Different cellular signaling pathways regarding checkpoints between two mitochondria-related signature score groups of osteosarcoma cells and microenvironment cells are shown in Figures 6A, B , in which ITGB2, HAVCR2, and LGALS9 were the most active signaling pathways in osteosarcoma cells with the high mitochondria-related signature score. Different cellular signaling pathways regarding cytokine between two mitochondria-related signature score groups of osteosarcoma cells and microenvironment cells are shown in Figures 6C, D , in which ITGB1 was the most active signaling pathway in osteosarcoma cells with the high mitochondria-related signature score. Different cellular signaling pathways regarding growth factor between two mitochondria-related signature score groups of osteosarcoma cells and microenvironment cells are shown in Figures 6E, F , in which ITGB2, SDC2, PGF, and TGFB1 were the most active signaling pathways in osteosarcoma cells with the high mitochondria-related signature score. Different cellular signaling pathways regarding other between two mitochondria-related signature score groups of osteosarcoma cells and microenvironment cells are shown in Figures 6G, H , in which CD63, COL1A1, COL1A2, and TIMP1 were the most active signaling pathways in osteosarcoma cells with the high mitochondria-related signature score.
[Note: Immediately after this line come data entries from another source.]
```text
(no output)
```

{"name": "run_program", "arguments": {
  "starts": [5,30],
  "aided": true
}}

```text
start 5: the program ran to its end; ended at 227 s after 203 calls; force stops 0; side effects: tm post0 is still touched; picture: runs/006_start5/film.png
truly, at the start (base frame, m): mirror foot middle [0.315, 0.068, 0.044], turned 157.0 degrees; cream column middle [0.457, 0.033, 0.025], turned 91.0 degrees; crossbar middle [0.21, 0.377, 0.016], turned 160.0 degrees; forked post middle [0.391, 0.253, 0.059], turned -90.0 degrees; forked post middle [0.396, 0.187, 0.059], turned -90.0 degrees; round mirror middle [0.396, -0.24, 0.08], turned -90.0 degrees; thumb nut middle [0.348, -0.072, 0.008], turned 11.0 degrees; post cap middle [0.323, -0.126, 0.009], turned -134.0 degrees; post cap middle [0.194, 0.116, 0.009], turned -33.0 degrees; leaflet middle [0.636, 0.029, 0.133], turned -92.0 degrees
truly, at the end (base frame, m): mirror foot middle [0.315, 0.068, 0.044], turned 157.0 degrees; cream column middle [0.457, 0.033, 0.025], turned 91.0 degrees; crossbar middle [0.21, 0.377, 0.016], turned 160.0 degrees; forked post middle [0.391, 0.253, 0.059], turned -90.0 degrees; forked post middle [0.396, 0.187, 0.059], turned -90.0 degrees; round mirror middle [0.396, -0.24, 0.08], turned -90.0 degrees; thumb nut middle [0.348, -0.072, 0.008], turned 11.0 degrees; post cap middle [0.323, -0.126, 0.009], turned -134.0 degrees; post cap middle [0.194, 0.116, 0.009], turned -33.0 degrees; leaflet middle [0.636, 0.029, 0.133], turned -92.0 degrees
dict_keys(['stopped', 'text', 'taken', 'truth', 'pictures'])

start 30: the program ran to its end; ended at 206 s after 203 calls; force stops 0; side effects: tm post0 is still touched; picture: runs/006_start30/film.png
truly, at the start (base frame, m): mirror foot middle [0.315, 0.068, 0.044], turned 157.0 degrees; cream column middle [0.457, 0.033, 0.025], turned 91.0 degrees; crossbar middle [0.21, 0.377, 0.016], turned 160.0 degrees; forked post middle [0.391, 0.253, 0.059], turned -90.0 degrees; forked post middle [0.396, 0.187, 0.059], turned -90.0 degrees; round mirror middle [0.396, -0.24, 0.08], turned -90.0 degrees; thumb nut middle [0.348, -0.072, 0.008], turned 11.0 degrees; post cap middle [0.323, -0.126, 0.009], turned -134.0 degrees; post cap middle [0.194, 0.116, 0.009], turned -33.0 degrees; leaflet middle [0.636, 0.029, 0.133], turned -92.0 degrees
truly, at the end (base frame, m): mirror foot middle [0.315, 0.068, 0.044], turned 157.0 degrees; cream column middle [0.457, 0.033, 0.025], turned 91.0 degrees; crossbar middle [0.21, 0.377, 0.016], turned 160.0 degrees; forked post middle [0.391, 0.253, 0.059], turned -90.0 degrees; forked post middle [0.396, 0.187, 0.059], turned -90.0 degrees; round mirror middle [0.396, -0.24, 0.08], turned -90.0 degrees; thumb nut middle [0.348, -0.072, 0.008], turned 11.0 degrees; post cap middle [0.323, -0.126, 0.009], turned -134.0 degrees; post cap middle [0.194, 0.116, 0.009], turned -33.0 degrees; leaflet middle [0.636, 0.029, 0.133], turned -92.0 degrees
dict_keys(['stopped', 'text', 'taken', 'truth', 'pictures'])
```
The expression pattern of PCCB in the identified cells in the tumor microenvironment of osteosarcoma is shown in Figures S5A-S5C , in which PCCB was highly expressed by osteosarcoma cells. GO enrichment analysis revealed that DNA replication, sterol biosynthetic process, and cholesterol biosynthetic process were highly enriched in osteosarcoma patients with high expression of PCCB. In contrast, T cell activation, B cell activation, and lymphocyte proliferation were highly enriched in osteosarcoma patients with low expression of PCCB ( Figure S5D ). KEGG enrichment analysis revealed that cell cycle, carbon metabolism, and biosynthesis of amino acids were highly enriched in osteosarcoma patients with high expression of PCCB. In contrast, Th1 and Th2 cell differentiation, T cell receptor signaling pathway, and B cell receptor signaling pathway were highly enriched in osteosarcoma patients with low expression of PCCB ( Figure S5E ). As the most hazardous gene based on the stepwise multivariate Cox regression analysis, the biological function of PCCB in osteosarcoma was explored. RT-qPCR ( Figure 7A ) and western blot ( Figure 7B ) results showed that the expression of PCCB was significantly inhibited in three si-PCCB groups compared to NC and si-NC groups in U2OS and MNNG/HOS cells. The si-PCCB, with the most vital ability to suppress the expression of PCCB, was used for the follow-up experiment. EdU assay revealed that the proliferation ability of U2OS ( Figure 7D ) and MNNG/HOS ( Figure 7C ) cells was significantly inhibited after transfection with si-PCCB. The IHC results further confirmed that the expression of PCCB was considerably higher in osteosarcoma tumor tissues than in normal tissues ( Figure 8 ).

The expression of PCCB in responders and non-responders in immunotherapy cohorts is shown in Figure 9A , in which non-responders had higher expression of PCCB in the Dizier cohort 2013 and Riaz cohort 2018 while responders had higher expression of PCCB in the Hugo cohort 2016 and IMvigor210 cohort 2018. Survival analysis was performed on the two groups regarding PCCB expression in immunotherapy cohorts ( Figure 9B ). PCCB was associated with better survival in the Hugo cohort 2016 and IMvigor210 cohort 2018, while PCCB was associated with worse survival in the Cho cohort 2020 and Kim cohort 2019. PCCB showed potent efficacy in predicting immunotherapy response in ten immunotherapy cohorts ( Figure 9C ).